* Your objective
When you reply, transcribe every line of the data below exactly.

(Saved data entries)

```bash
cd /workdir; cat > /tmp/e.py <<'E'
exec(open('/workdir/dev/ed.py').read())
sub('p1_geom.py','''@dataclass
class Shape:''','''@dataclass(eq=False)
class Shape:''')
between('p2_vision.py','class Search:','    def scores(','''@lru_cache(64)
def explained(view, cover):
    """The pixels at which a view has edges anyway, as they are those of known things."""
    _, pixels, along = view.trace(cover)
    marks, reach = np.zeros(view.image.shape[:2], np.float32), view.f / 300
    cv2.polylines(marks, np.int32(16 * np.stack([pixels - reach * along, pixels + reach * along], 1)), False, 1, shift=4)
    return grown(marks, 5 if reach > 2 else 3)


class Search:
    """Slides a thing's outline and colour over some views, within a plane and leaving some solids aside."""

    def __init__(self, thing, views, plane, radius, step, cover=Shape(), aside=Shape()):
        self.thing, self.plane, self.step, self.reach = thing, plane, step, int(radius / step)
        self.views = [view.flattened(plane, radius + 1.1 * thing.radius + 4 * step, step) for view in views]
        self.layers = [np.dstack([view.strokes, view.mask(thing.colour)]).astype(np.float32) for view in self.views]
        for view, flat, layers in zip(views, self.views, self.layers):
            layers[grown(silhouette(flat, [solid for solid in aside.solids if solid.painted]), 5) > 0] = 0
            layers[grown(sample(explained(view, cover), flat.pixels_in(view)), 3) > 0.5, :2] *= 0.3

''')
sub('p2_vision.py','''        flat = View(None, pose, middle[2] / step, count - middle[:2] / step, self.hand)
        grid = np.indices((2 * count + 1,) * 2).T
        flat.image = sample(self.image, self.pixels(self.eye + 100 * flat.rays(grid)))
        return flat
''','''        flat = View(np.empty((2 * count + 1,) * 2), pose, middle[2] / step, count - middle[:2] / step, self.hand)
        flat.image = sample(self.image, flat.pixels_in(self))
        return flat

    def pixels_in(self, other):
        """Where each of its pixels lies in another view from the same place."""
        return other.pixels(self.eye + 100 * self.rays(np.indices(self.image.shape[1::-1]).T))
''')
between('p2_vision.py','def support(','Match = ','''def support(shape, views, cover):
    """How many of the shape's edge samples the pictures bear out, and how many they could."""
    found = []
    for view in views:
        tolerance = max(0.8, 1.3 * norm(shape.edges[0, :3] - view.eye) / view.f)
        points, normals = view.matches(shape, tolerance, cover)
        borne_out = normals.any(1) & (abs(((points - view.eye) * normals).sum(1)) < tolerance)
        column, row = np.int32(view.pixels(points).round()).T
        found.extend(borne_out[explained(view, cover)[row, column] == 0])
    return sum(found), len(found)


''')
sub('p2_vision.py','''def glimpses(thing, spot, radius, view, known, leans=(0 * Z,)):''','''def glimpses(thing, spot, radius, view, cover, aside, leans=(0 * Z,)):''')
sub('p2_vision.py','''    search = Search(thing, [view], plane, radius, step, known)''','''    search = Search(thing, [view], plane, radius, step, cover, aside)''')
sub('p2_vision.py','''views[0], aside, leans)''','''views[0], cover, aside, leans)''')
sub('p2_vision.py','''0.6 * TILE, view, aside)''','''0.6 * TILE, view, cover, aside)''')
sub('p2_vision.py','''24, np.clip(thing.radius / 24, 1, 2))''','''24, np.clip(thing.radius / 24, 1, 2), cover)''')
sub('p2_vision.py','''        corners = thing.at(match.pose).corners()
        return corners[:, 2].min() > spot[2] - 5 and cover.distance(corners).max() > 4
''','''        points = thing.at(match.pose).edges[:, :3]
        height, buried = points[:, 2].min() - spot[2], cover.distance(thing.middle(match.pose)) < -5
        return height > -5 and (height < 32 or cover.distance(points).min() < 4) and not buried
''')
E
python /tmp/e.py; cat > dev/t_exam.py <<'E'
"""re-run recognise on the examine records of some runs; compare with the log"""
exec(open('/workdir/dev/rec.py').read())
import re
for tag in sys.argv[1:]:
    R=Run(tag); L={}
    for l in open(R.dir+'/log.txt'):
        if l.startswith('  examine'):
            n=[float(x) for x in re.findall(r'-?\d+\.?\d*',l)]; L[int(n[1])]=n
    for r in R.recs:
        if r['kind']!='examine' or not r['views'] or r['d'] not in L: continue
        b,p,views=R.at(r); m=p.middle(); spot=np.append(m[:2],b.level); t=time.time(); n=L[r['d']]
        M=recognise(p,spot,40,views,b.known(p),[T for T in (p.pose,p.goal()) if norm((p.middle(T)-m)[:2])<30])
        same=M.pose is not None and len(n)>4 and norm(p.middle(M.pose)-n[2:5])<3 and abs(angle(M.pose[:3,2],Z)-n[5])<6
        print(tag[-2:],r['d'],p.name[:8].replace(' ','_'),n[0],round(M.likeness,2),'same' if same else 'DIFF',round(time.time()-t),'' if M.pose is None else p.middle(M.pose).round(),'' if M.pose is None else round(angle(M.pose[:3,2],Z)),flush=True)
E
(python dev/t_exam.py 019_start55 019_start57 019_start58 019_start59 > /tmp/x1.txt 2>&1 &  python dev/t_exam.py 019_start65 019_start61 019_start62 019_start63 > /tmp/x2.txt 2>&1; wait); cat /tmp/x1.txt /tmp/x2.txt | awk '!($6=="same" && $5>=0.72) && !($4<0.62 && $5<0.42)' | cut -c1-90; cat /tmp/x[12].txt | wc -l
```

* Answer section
```bash
cd /workdir; cat > /tmp/e.py <<'E'
exec(open('/workdir/dev/ed.py').read())
sub('p1_geom.py','''@dataclass
class Shape:''','''@dataclass(eq=False)
class Shape:''')
between('p2_vision.py','class Search:','    def scores(','''@lru_cache(64)
def explained(view, cover):
    """The pixels at which a view has edges anyway, as they are those of known things."""
    _, pixels, along = view.trace(cover)
    marks, reach = np.zeros(view.image.shape[:2], np.float32), view.f / 300
    cv2.polylines(marks, np.int32(16 * np.stack([pixels - reach * along, pixels + reach * along], 1)), False, 1, shift=4)
    return grown(marks, 5 if reach > 2 else 3)


class Search:
    """Slides a thing's outline and colour over some views, within a plane and leaving some solids aside."""

    def __init__(self, thing, views, plane, radius, step, cover=Shape(), aside=Shape()):
        self.thing, self.plane, self.step, self.reach = thing, plane, step, int(radius / step)
        self.views = [view.flattened(plane, radius + 1.1 * thing.radius + 4 * step, step) for view in views]
        self.layers = [np.dstack([view.strokes, view.mask(thing.colour)]).astype(np.float32) for view in self.views]
        for view, flat, layers in zip(views, self.views, self.layers):
            layers[grown(silhouette(flat, [solid for solid in aside.solids if solid.painted]), 5) > 0] = 0
            layers[grown(sample(explained(view, cover), flat.pixels_in(view)), 3) > 0.5, :2] *= 0.3

''')
sub('p2_vision.py','''        flat = View(None, pose, middle[2] / step, count - middle[:2] / step, self.hand)
        grid = np.indices((2 * count + 1,) * 2).T
        flat.image = sample(self.image, self.pixels(self.eye + 100 * flat.rays(grid)))
        return flat
''','''        flat = View(np.empty((2 * count + 1,) * 2), pose, middle[2] / step, count - middle[:2] / step, self.hand)
        flat.image = sample(self.image, flat.pixels_in(self))
        return flat

    def pixels_in(self, other):
        """Where each of its pixels lies in another view from the same place."""
        return other.pixels(self.eye + 100 * self.rays(np.indices(self.image.shape[1::-1]).T))
''')
between('p2_vision.py','def support(','Match = ','''def support(shape, views, cover):
    """How many of the shape's edge samples the pictures bear out, and how many they could."""
    found = []
    for view in views:
        tolerance = max(0.8, 1.3 * norm(shape.edges[0, :3] - view.eye) / view.f)
        points, normals = view.matches(shape, tolerance, cover)
        borne_out = normals.any(1) & (abs(((points - view.eye) * normals).sum(1)) < tolerance)
        column, row = np.int32(view.pixels(points).round()).T
        found.extend(borne_out[explained(view, cover)[row, column] == 0])
    return sum(found), len(found)


''')
sub('p2_vision.py','''def glimpses(thing, spot, radius, view, known, leans=(0 * Z,)):''','''def glimpses(thing, spot, radius, view, cover, aside, leans=(0 * Z,)):''')
sub('p2_vision.py','''    search = Search(thing, [view], plane, radius, step, known)''','''    search = Search(thing, [view], plane, radius, step, cover, aside)''')
sub('p2_vision.py','''views[0], aside, leans)''','''views[0], cover, aside, leans)''')
sub('p2_vision.py','''0.6 * TILE, view, aside)''','''0.6 * TILE, view, cover, aside)''')
sub('p2_vision.py','''24, np.clip(thing.radius / 24, 1, 2))''','''24, np.clip(thing.radius / 24, 1, 2), cover)''')
sub('p2_vision.py','''        corners = thing.at(match.pose).corners()
        return corners[:, 2].min() > spot[2] - 5 and cover.distance(corners).max() > 4
''','''        points = thing.at(match.pose).edges[:, :3]
        height, buried = points[:, 2].min() - spot[2], cover.distance(thing.middle(match.pose)) < -5
        return height > -5 and (height < 32 or cover.distance(points).min() < 4) and not buried
''')
E
python /tmp/e.py; cat > dev/t_exam.py <<'E'
"""re-run recognise on the examine records of some runs; compare with the log"""
exec(open('/workdir/dev/rec.py').read())
import re
for tag in sys.argv[1:]:
    R=Run(tag); L={}
    for l in open(R.dir+'/log.txt'):
        if l.startswith('  examine'):
            n=[float(x) for x in re.findall(r'-?\d+\.?\d*',l)]; L[int(n[1])]=n
    for r in R.recs:
        if r['kind']!='examine' or not r['views'] or r['d'] not in L: continue
        b,p,views=R.at(r); m=p.middle(); spot=np.append(m[:2],b.level); t=time.time(); n=L[r['d']]
        M=recognise(p,spot,40,views,b.known(p),[T for T in (p.pose,p.goal()) if norm((p.middle(T)-m)[:2])<30])
        same=M.pose is not None and len(n)>4 and norm(p.middle(M.pose)-n[2:5])<3 and abs(angle(M.pose[:3,2],Z)-n[5])<6
        print(tag[-2:],r['d'],p.name[:8].replace(' ','_'),n[0],round(M.likeness,2),'same' if same else 'DIFF',round(time.time()-t),'' if M.pose is None else p.middle(M.pose).round(),'' if M.pose is None else round(angle(M.pose[:3,2],Z)),flush=True)
E
(python dev/t_exam.py 019_start55 019_start57 019_start58 019_start59 > /tmp/x1.txt 2>&1 &  python dev/t_exam.py 019_start65 019_start61 019_start62 019_start63 > /tmp/x2.txt 2>&1; wait); cat /tmp/x1.txt /tmp/x2.txt | awk '!($6=="same" && $5>=0.72) && !($4<0.62 && $5<0.42)' | cut -c1-90; cat /tmp/x[12].txt | wc -l
```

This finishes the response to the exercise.